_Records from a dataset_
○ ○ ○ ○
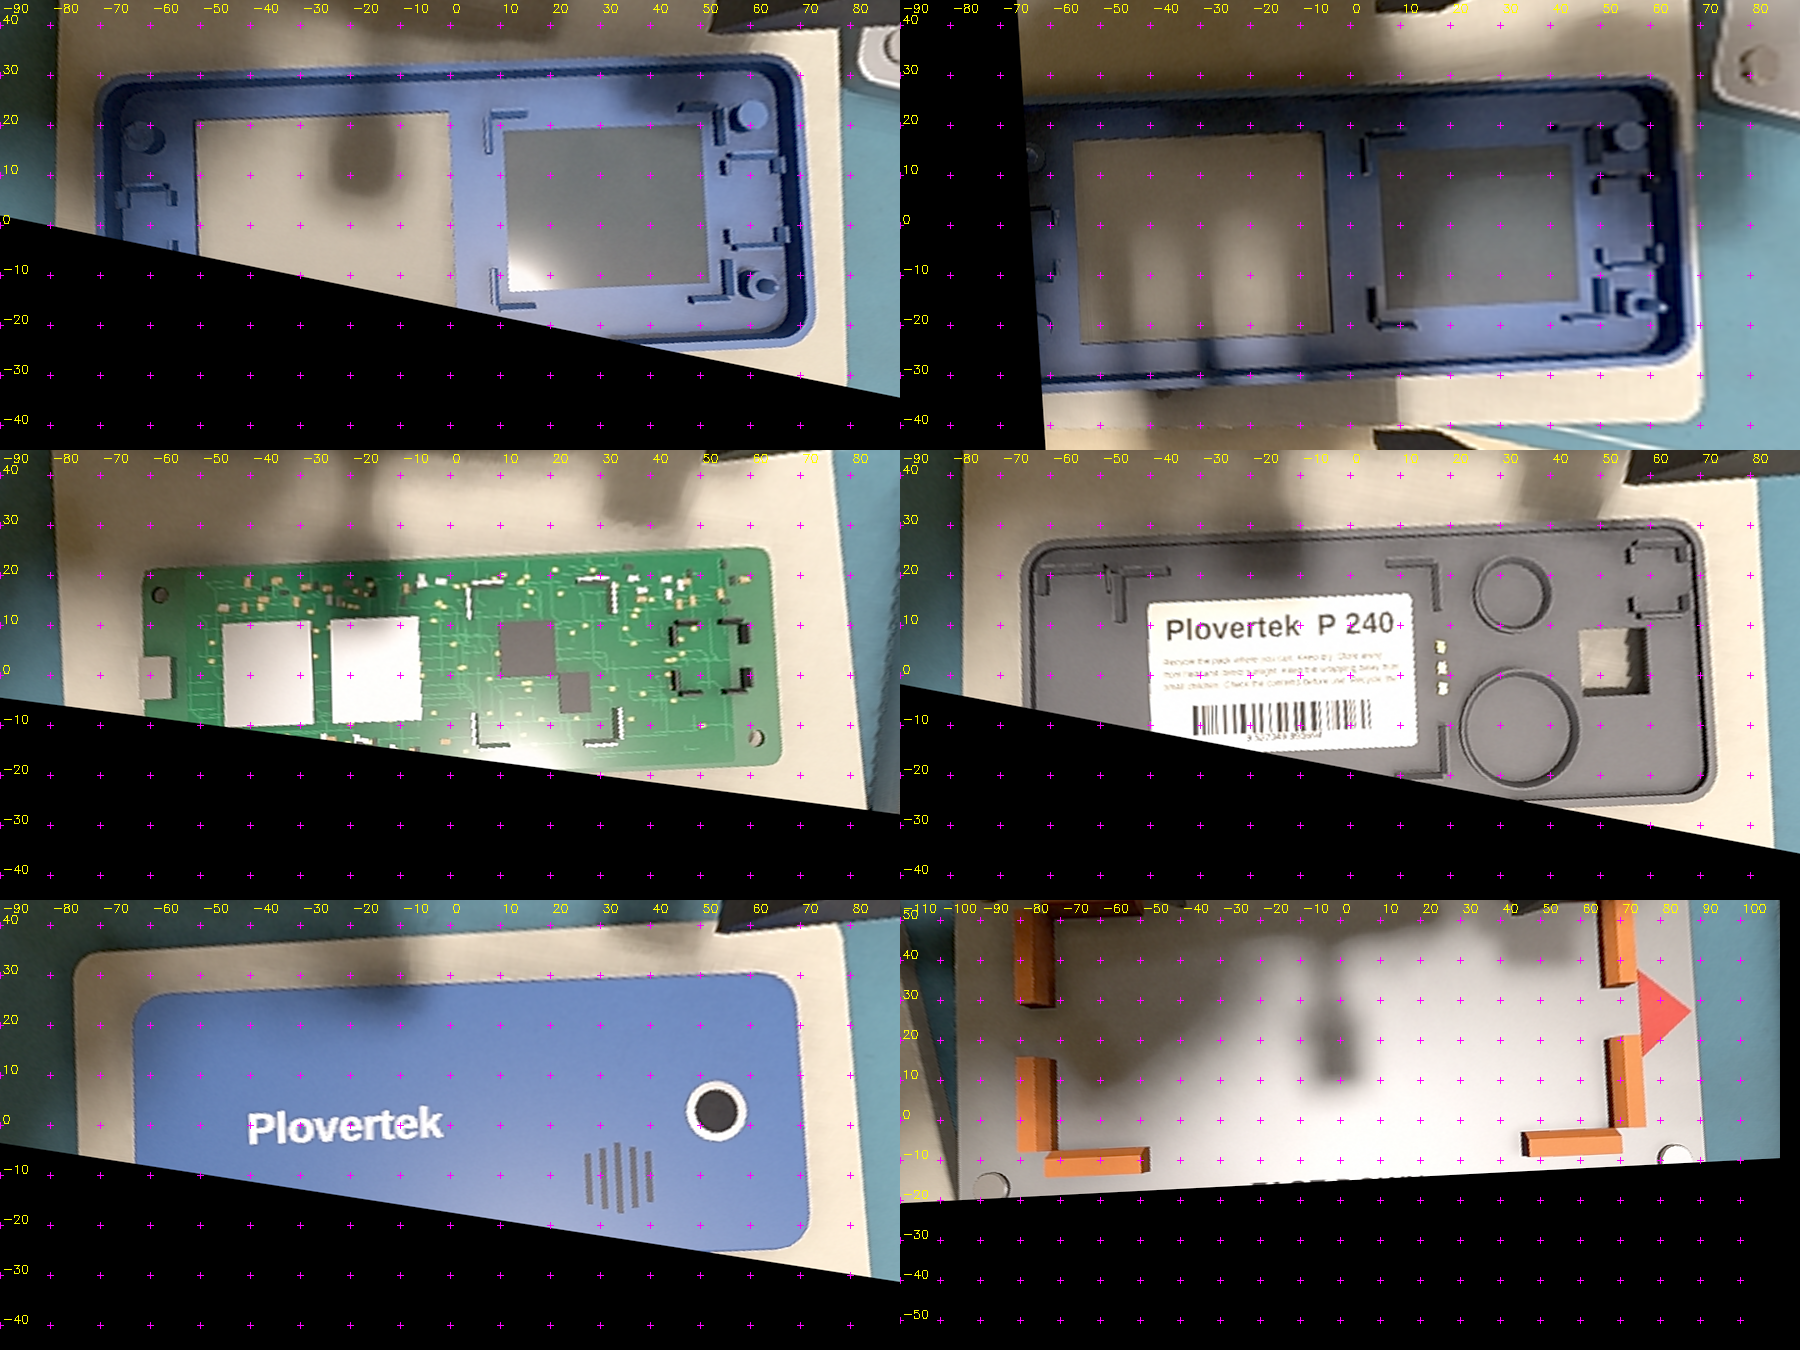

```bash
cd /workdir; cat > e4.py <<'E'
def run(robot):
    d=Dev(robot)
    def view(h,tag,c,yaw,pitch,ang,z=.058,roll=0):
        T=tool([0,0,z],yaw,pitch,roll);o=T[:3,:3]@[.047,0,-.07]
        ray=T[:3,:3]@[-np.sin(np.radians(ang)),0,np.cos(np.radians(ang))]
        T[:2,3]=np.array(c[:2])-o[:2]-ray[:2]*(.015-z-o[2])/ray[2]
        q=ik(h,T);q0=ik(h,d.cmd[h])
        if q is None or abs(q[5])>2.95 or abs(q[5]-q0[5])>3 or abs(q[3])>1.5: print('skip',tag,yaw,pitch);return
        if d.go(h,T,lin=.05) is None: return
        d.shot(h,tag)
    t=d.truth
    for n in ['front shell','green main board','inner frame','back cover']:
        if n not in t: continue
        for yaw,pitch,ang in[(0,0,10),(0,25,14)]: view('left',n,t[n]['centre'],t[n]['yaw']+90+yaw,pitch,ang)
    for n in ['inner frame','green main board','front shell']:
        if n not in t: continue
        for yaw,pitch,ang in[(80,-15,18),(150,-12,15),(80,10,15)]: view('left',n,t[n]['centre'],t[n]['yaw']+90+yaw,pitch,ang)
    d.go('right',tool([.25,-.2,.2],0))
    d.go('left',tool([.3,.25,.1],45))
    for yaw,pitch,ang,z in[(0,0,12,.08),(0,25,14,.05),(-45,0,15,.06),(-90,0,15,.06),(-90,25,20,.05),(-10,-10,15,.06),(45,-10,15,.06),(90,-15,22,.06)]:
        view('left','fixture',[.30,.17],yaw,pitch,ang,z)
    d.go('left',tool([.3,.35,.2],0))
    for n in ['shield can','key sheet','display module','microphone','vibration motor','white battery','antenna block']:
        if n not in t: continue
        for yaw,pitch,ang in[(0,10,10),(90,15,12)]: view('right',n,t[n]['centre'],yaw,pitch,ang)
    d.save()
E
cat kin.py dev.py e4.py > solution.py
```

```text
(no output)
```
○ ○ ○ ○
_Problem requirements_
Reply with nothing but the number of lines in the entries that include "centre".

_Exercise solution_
3